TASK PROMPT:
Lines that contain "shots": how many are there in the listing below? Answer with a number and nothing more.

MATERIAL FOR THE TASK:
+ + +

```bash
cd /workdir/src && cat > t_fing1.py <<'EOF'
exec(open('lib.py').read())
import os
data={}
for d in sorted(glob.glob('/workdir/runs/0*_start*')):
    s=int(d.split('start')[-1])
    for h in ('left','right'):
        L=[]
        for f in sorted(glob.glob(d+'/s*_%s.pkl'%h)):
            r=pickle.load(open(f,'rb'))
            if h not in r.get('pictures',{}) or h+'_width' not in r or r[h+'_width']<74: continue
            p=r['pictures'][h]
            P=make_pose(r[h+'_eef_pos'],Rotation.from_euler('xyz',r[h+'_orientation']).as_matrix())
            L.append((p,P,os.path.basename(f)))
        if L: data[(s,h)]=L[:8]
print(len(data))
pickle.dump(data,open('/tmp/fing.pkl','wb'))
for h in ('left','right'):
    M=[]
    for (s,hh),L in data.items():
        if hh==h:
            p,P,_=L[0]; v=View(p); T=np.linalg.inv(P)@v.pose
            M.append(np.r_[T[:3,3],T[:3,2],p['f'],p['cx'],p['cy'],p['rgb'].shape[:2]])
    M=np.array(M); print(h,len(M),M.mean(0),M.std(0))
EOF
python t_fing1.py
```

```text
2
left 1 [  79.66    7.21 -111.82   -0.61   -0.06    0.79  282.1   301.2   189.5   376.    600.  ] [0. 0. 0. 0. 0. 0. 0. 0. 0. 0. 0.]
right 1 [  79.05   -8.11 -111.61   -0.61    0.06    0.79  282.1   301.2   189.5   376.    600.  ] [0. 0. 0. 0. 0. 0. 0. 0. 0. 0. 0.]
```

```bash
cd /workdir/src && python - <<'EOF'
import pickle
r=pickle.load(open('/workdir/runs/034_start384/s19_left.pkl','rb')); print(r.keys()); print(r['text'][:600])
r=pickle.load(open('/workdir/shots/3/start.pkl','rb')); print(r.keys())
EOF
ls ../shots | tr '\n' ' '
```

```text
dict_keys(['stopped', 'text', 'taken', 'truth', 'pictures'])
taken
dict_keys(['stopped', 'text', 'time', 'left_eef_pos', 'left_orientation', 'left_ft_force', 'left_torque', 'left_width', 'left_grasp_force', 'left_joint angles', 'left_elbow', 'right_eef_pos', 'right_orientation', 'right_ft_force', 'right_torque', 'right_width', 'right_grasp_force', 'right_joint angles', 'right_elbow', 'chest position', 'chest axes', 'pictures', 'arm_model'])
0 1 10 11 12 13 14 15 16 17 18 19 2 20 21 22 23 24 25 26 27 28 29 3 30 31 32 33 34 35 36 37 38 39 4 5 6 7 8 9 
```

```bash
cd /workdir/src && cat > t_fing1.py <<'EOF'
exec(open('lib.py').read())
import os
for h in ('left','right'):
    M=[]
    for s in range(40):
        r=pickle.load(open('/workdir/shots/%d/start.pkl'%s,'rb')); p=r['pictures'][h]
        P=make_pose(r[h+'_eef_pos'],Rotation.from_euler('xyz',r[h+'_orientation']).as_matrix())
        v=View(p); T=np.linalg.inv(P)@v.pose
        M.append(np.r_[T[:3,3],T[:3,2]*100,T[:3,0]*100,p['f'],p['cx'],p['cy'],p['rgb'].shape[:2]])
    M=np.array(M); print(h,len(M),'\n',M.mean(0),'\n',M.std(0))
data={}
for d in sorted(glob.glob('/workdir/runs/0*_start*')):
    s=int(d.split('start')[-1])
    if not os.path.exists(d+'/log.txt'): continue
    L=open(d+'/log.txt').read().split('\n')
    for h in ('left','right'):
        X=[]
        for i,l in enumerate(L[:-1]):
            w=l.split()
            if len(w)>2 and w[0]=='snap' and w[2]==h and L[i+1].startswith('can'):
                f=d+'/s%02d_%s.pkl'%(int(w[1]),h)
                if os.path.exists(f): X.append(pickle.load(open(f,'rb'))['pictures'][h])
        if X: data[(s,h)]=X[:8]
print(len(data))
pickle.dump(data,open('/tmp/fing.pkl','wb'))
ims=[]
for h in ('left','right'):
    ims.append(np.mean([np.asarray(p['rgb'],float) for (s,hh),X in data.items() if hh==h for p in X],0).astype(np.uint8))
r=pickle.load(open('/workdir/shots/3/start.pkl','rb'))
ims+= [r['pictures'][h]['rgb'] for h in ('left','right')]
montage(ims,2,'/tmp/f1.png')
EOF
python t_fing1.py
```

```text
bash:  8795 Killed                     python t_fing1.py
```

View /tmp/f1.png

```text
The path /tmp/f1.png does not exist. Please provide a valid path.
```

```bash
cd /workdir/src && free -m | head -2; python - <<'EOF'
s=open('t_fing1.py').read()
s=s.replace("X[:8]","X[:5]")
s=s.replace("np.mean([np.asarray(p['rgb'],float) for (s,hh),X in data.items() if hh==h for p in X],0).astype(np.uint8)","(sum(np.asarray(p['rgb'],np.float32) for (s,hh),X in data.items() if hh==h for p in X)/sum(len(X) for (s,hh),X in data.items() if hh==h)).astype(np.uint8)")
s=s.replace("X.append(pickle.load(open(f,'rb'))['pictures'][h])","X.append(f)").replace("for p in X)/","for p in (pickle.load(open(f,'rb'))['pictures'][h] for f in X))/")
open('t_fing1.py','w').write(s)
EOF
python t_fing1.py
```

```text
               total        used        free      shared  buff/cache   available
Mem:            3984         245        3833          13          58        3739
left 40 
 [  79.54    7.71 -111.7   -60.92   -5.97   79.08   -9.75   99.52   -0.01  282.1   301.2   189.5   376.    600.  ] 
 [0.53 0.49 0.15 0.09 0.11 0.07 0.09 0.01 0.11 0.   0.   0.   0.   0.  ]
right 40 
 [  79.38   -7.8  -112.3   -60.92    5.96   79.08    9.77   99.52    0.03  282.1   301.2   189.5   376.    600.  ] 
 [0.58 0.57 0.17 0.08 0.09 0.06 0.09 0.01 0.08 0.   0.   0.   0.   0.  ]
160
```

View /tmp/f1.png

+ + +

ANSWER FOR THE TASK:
4